Image credits: Luca Bravo – Unsplash
Why indeed!
You will notice that no one going into the fields of medicine, architecture, engineering, law, or space science, is asking that question. It is a given that hard sciences require knowledge and they progress and thrive on specialization. But this is somehow not deemed essential in the fields of business or academics. Yet running a business requires more than just a bright idea and hard work. Modern businesses are complex ecosystems that are multi-disciplinary, employ hundreds – if not thousands – of employees and contractors, both on-site and off-site. And they are quite often global in their operations. A workman assembling Ford’s Model T automobile in 1908 simply did not have, or need, the skill set required to produce the Ford Mustang today.
So what changed?
We all know the answer – technology! From the original Internet of the late sixties to today’s AI, technology has invaded and transformed every aspect of our life, the way we shop, the way we do business. And this was driven almost entirely by just two factors:
Economics. And skills.
The economics was fairly simple. If your mainframe computer, aided by robots and an automated assembly line could do the work of a thousand workers with more precision, or cheap labour in a third-world country could do the same thing at a third of the cost, economics won. Hundreds of thousands of blue collar workers and the towns they lived in, became irrelevant in the nineties. The people who had the skills to do what the robots could not, or indeed the skills to programme and control the robots, survived and thrived.
Into this explosive mix came OpenAI and its ChatGPT. It certainly has been the flavour of the month, and its earth-shattering impacts have received much media hyperbole. So what is ChatGPT? It is a small part of OpenAI’s overall quest to have computers replace humans as autonomous functioning entities. ChatGPT is a refined, artificial intelligence powered form of Google – except it doesn’t just find things for you – IT CREATES THEM. It is both exciting and scary.
Imagine doing a work presentation, or delivering a lecture at your student alumni, create a drawing, a floor plan, a poem or a song. ChatGPT will do it for you in minutes. It will go into its trillion of bytes of stored data at blazing speeds to find the references valid to the job you have given it, then assemble and frame the subject in a style that closely resembles your own. While this is impressive, in its present form ChatGPT is still in beta stage, so the level of sophistication it brings to the table is fairly high-school level.

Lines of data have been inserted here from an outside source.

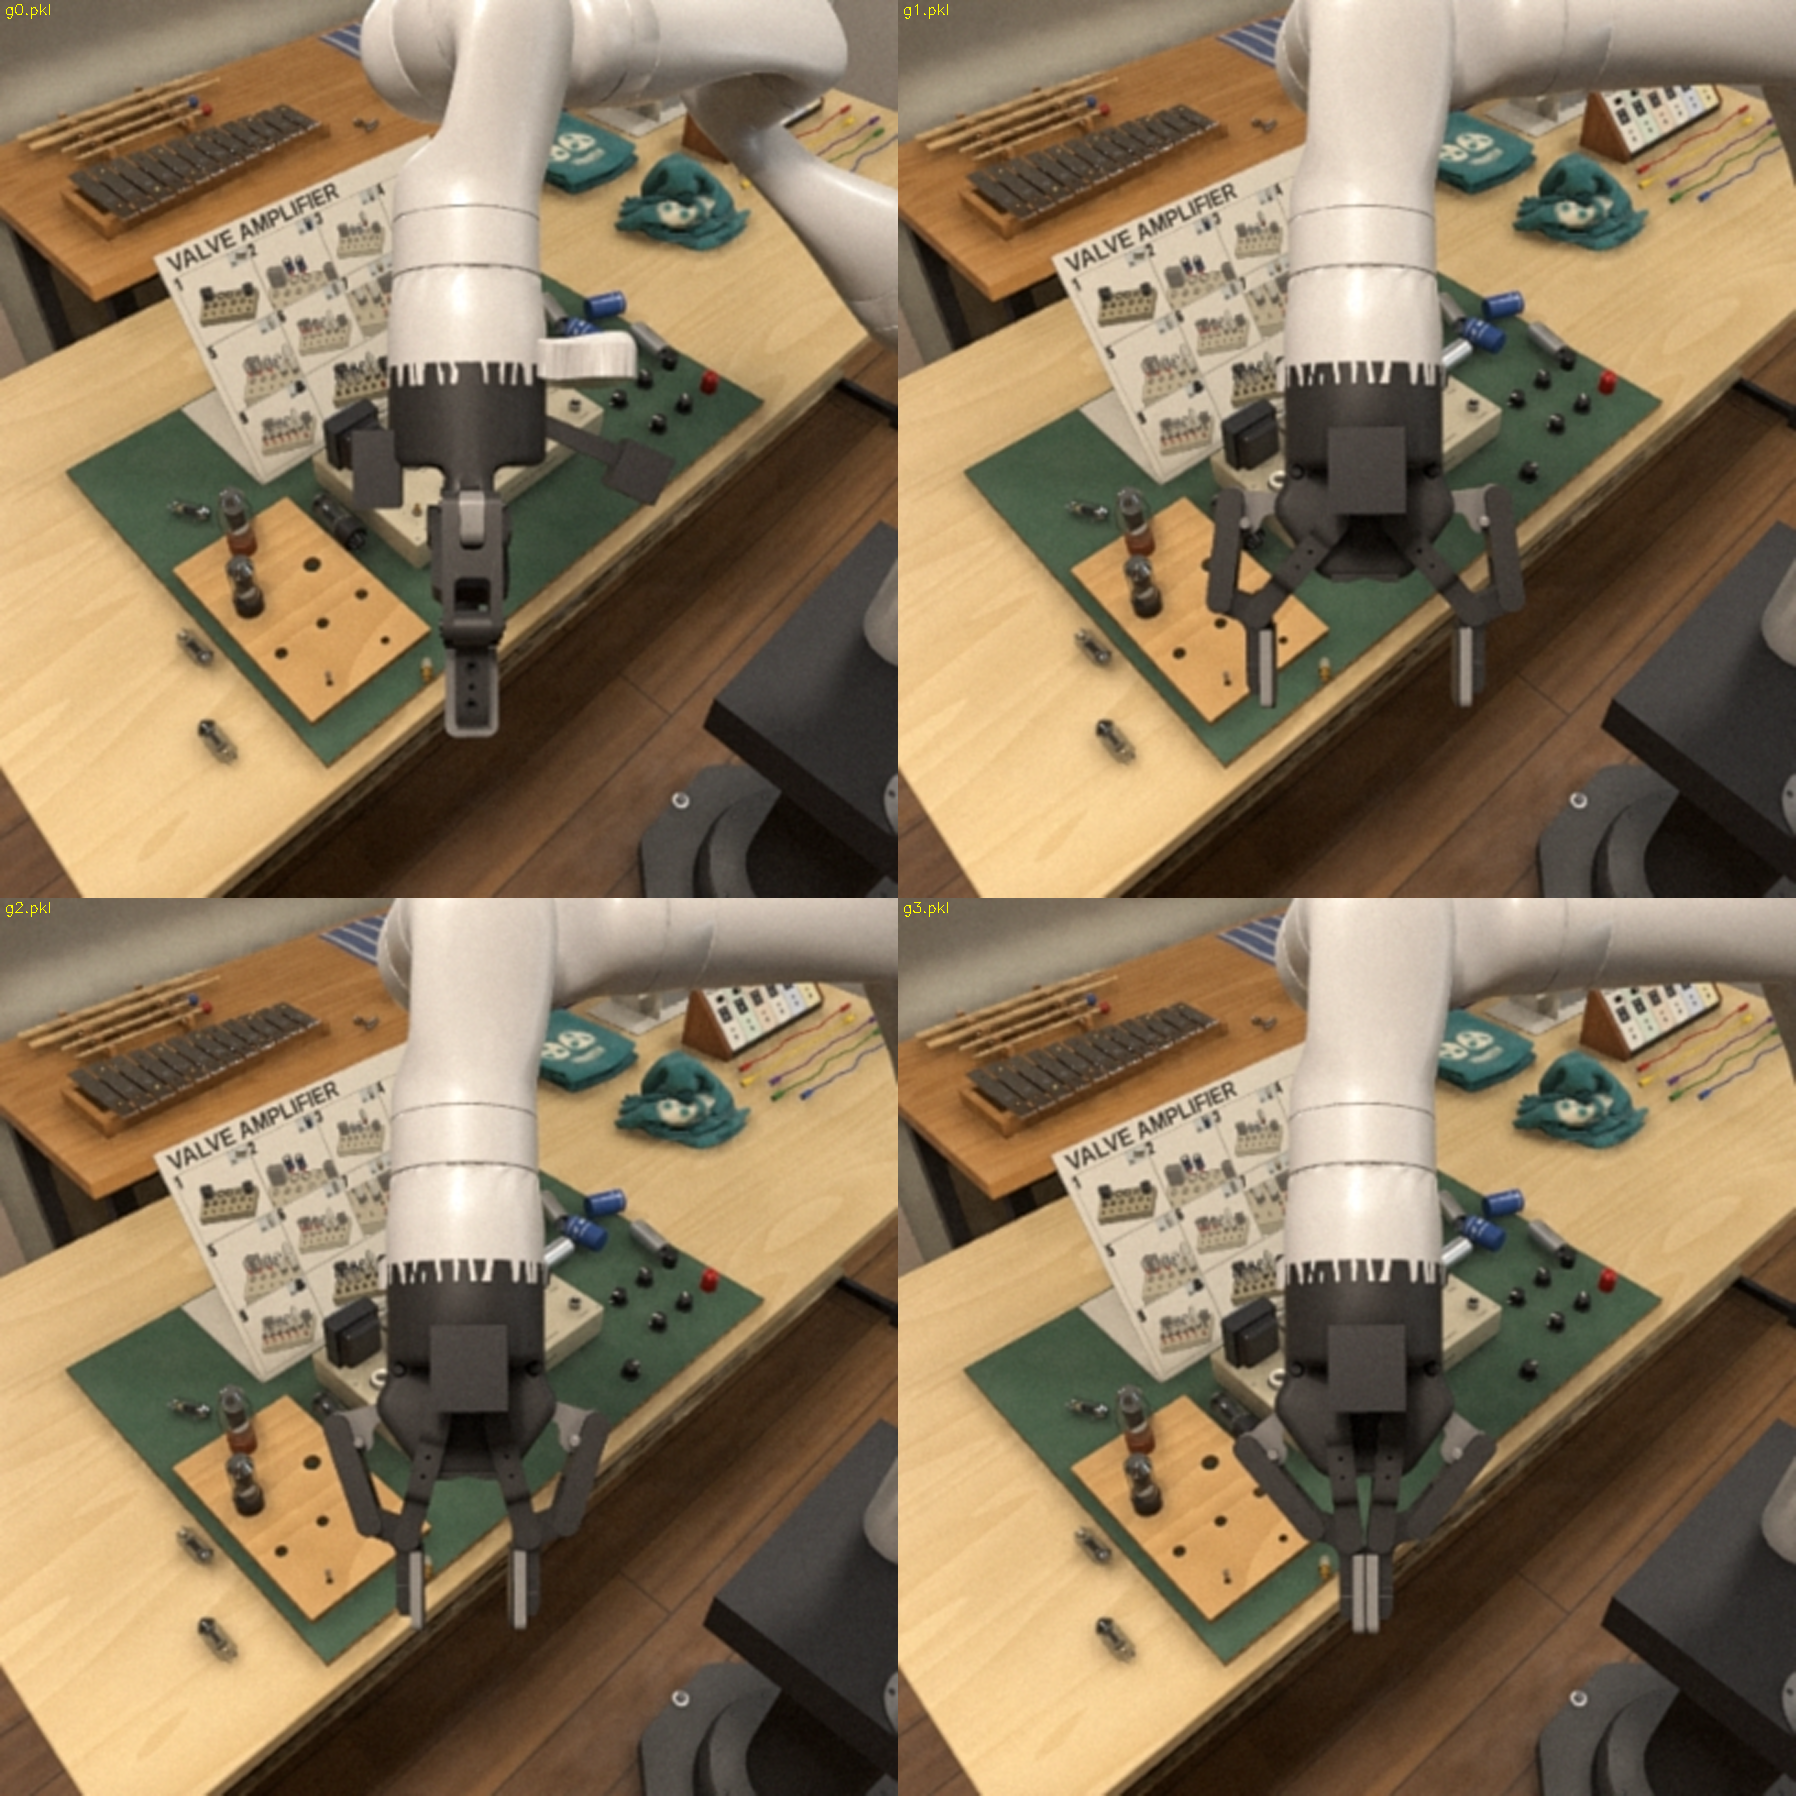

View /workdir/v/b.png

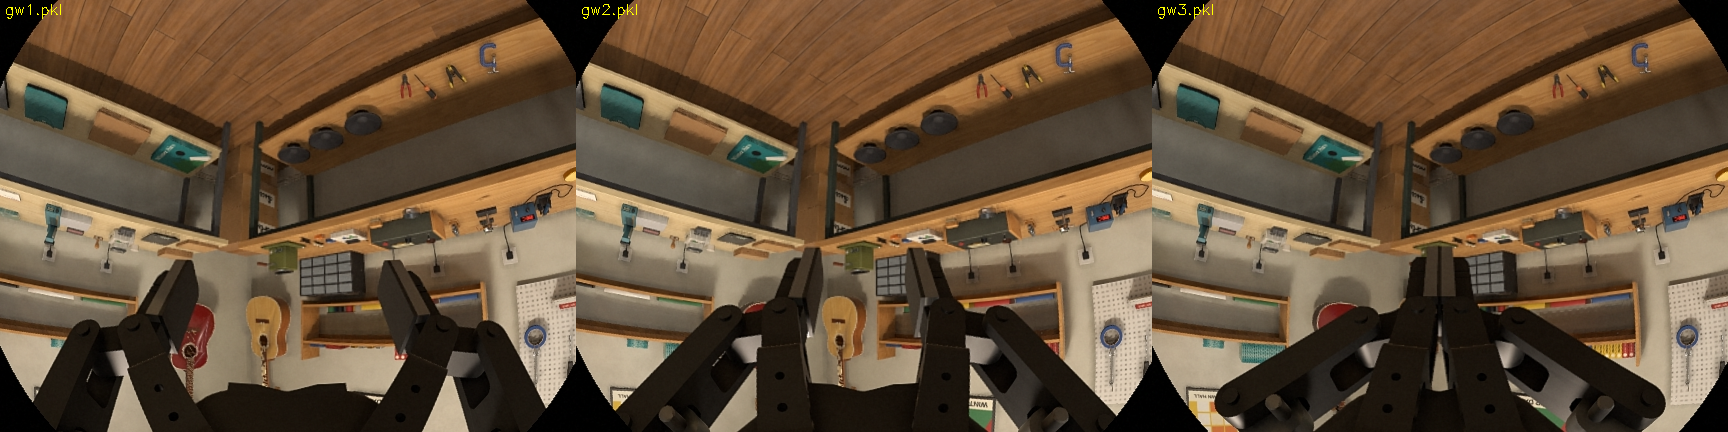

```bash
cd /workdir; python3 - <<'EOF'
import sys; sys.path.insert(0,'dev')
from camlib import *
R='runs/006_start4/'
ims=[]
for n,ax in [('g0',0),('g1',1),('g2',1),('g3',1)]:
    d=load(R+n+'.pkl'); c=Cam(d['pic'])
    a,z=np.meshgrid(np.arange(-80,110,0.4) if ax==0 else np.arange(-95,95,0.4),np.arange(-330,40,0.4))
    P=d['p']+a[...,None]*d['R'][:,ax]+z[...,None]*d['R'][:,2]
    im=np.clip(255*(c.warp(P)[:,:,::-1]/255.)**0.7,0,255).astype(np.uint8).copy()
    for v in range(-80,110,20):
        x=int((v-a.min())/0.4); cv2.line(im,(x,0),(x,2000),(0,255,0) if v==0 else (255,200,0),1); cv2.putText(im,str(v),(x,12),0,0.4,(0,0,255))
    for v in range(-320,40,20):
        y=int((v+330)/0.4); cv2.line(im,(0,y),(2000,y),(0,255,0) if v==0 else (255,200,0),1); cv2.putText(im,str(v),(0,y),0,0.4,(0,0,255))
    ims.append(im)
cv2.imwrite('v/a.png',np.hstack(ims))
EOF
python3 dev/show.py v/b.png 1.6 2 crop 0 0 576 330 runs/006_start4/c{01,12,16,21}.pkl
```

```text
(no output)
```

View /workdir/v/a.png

While it learns from existing information fed into it and from itself, it still cannot create new information.
At the University of Minnesota, ChatGPT managed to pass the law exam, but only with a C+ grade. For now.
So who does this impact? Ironically, if the first wave of tech progress led to more and more automation that impacted lower skilled blue collar jobs while protecting the tech savvy highly skilled professional class, the AI powered wave will impact the skilled, but data-centric middle management class the most – think accountants, legal assistants, research fellows in universities, artists and graphic designers, even teachers, authors and editors.
What ChatGPT cannot replace – at least in its current form – is the value add that experienced professionals bring to their jobs: the depths of knowledge, the variety of work experience and the lessons they have drawn from it, crisis management, innovation in processes and technology, the applications of behavioural psychology in managing human resources. As business and commerce becomes even more complex, its processes at once more fragmented and synergetic, the skill-sets required for each such process and sub-sector will get equally specialised. For people like these ChatGPT will become an intelligent tool that will save them from days and weeks of unnecessary reference and research work.
But to create that value-added specialisation for yourself, you still will need to go to medical or law school. Or a good business school and learn about capital formation, business structures, finance, corporate law, digital marketing, human resources and a host of related subjects. And then apply that knowledge to develop your own problem spotting and solving skills, identify process innovations and develop more specialised skills sets in yourself.
At SSBR we built our business model around this central concept: that your specialisation has to be developed around your areas of interest, and the skill sets you build from the knowledge you take in, have to be relevant to your current job – or the future job you aspire to!
In business just as in medicine or engineering, there is no substitute for knowledge, specially in this hyper-specialized marketplace. A 1000-bed hospital hires thousands of high-profile
management, marketing, finance, procurement and logistics professionals from the best schools – because their surgeons, trauma specialists, psychologists and nurses cannot do what they’re trained to do without this massive support system. A BA or BSc won’t get you past reception. But walk in there with a master’s or doctor’s degree in say, finance, with an in-depth dissertation on new ways to work on healthcare finance – researched, peer-reviewed and published. And backed with real-world experience. Then see the response!